These will be the only visible signs of the South West Hub project, designed to test the feasibility of pumping megatonnes of carbon dioxide into the vast Wonnerup sandstone layer, a kilometre-and-a-half deep beneath the Jarrah-Marri trees on the surface.
The gas will be liquefied in a nearby compressor building – an anonymous farm shed – and transported to the injection site via underground pipes.
Wonnerup is an example of carbon capture and storage, one of a suite of technologies known as geoengineering, or climate engineering.
Geoengineering is a mixed bag, but the idea involves large-scale interventions at the level of the whole planet, with the goal of fixing the climate.
It’s tricky, dangerous, and largely considered “fringe science”.
The proposals come in two main flavours.
One is carbon dioxide removal, which strips the gas from the atmosphere and slowly restores atmospheric balance.
A mix of techniques would be needed: hundreds of factories like Wonnerup, billions of new trees and plants, plus contentious technologies such as artificially encouraging the growth of plankton.
The second is solar radiation management, intended to cool the Earth by stopping the sun’s heat from reaching the planet’s surface.
That can be achieved by pumping minute particles into the atmosphere, but carries the risk of killing billions of people.
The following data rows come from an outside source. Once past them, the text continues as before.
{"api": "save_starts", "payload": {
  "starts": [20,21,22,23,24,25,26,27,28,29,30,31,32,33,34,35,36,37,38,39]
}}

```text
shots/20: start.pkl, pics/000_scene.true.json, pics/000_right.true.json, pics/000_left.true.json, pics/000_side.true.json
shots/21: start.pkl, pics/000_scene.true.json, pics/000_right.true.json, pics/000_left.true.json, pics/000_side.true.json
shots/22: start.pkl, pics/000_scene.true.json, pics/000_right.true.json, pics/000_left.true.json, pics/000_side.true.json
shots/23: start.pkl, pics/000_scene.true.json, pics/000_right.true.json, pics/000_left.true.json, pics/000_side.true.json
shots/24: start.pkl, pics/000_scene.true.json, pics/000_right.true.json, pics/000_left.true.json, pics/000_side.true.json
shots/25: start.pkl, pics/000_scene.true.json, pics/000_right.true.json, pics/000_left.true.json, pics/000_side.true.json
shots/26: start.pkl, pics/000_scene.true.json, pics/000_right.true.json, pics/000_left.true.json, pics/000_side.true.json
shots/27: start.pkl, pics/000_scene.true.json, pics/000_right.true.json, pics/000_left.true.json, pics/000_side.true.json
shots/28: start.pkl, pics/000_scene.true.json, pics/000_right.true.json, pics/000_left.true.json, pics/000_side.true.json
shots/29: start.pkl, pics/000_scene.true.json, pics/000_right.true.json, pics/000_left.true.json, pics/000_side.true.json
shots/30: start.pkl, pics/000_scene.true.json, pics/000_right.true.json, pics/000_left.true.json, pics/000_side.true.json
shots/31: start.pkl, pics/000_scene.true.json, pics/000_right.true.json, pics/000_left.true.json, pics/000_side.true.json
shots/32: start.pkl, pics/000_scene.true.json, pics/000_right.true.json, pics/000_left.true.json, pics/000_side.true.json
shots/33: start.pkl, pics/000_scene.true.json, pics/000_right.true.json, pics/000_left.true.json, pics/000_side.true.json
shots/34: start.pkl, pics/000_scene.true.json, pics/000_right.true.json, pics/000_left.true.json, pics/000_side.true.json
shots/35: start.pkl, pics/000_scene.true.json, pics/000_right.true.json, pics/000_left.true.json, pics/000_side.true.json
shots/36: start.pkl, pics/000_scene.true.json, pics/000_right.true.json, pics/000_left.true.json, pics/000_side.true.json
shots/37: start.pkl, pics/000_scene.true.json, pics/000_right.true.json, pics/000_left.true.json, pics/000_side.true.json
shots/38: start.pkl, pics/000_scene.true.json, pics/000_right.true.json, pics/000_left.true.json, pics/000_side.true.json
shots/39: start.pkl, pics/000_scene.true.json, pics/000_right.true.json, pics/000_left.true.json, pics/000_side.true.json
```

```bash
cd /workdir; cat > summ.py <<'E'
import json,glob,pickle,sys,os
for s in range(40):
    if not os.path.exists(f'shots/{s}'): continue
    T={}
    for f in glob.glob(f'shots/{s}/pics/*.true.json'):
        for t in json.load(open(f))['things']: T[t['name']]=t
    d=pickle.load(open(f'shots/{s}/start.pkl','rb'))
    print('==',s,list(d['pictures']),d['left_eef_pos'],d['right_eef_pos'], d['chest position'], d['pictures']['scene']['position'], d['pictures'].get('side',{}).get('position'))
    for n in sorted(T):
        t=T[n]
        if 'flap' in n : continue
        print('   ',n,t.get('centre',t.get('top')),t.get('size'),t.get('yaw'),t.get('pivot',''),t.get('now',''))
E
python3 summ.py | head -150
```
Right now, we don’t have the tools or the knowledge to deploy these fixes.
But some prominent climate scientists argue that as carbon emissions continue to rise, geoengineering will have to be employed to avoid catastrophic climate change………….
As we’re failing to keep the planet pleasant and habitable for future generations, could we instead fix the climate with technology?
With geoengineering?
Debate about geoengineering in Australia is “almost being avoided”, according to Professor David Karoly, a noted atmospheric scientist at the University of Melbourne.
He is a member of the Climate Change Authority, which advises the federal government, and was involved in preparing the 2007 IPCC report on global warming.
“There’s very little discussion on it in terms of government circles, there’s very little research on it, there’s very little discussion of it in what might be called mainstream science,” Professor Karoly says.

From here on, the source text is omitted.